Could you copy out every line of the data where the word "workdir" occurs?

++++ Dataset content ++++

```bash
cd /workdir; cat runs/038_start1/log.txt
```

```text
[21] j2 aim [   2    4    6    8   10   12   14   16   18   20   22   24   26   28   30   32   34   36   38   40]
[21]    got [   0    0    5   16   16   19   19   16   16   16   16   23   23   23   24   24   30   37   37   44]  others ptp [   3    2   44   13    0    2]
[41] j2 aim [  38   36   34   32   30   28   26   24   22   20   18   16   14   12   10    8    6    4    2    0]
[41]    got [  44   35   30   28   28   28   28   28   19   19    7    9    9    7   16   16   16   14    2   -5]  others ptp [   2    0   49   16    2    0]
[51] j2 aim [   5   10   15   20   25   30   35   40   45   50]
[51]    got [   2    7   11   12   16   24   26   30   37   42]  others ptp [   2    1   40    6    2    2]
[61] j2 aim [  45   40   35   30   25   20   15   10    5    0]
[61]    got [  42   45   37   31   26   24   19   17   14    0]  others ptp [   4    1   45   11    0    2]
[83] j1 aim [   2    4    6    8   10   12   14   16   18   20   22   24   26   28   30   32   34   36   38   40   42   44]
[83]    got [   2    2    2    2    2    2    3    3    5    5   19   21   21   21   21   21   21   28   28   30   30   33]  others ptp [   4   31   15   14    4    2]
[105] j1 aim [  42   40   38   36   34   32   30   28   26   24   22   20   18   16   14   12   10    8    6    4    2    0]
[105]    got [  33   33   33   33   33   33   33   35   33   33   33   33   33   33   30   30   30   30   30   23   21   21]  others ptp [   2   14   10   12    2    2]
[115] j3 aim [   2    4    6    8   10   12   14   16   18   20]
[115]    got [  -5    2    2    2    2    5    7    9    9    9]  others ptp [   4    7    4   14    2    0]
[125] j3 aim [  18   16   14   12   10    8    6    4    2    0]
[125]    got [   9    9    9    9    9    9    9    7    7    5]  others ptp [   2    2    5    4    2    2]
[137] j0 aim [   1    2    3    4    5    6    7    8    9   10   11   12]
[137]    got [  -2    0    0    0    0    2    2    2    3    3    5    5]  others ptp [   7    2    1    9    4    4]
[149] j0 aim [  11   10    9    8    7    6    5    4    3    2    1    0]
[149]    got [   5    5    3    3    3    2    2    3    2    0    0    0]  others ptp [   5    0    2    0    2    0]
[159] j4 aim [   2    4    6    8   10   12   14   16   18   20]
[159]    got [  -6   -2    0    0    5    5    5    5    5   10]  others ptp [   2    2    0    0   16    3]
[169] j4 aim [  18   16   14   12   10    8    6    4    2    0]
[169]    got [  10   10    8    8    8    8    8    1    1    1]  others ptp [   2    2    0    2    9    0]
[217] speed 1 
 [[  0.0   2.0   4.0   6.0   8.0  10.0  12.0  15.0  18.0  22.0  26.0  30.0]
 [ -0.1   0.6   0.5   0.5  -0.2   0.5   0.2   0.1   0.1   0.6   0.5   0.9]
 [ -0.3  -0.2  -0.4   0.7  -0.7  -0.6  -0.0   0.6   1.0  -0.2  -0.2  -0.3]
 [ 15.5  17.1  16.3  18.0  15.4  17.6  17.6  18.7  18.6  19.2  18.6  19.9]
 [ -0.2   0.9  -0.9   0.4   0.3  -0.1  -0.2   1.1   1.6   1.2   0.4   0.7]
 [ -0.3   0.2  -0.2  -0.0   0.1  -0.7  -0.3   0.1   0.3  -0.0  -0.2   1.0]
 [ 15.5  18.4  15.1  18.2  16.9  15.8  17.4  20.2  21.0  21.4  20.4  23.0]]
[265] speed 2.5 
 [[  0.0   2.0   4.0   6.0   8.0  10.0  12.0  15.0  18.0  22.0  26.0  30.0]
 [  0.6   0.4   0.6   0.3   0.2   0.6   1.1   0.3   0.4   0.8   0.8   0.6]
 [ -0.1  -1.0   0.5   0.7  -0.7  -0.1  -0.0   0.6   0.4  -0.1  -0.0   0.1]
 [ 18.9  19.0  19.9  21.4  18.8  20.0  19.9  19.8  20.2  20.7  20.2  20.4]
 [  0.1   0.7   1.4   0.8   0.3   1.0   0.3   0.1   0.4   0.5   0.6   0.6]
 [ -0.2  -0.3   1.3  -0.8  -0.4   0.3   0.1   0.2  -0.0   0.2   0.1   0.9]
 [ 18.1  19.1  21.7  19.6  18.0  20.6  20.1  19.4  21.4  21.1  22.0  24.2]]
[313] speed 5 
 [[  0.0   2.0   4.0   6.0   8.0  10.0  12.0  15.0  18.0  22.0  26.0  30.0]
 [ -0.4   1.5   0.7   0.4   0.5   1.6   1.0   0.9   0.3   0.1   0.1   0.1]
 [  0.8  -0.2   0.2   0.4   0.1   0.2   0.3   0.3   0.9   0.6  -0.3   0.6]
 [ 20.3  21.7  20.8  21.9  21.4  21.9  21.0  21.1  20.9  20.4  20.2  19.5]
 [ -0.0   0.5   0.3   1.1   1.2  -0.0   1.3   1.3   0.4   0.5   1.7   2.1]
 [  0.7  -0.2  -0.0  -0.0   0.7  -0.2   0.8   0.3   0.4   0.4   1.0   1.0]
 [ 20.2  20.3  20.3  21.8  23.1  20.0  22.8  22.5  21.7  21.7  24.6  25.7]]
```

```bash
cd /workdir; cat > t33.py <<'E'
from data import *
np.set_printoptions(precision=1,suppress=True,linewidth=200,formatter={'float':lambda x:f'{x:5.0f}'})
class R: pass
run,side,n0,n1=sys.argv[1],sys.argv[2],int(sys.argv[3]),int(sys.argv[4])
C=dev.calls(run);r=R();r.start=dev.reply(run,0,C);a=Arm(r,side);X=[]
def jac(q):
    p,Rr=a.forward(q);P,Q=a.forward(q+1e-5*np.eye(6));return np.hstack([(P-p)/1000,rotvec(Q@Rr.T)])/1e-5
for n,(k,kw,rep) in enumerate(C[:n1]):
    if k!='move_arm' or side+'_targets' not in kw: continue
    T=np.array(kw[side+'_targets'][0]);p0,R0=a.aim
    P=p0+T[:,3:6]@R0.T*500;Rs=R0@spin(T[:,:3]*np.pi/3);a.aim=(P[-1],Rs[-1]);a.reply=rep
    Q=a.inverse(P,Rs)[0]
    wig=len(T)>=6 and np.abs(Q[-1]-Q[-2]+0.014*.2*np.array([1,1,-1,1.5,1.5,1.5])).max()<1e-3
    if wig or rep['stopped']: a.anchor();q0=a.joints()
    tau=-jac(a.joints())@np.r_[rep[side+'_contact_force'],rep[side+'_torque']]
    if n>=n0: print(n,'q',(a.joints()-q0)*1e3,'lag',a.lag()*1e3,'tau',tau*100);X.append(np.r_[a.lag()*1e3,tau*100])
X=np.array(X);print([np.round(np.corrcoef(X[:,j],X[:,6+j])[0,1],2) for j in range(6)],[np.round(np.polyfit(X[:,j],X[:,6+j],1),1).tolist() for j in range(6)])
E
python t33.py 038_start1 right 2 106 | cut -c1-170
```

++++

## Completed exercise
cd /workdir; cat runs/038_start1/log.txt
cd /workdir; cat > t33.py <<'E'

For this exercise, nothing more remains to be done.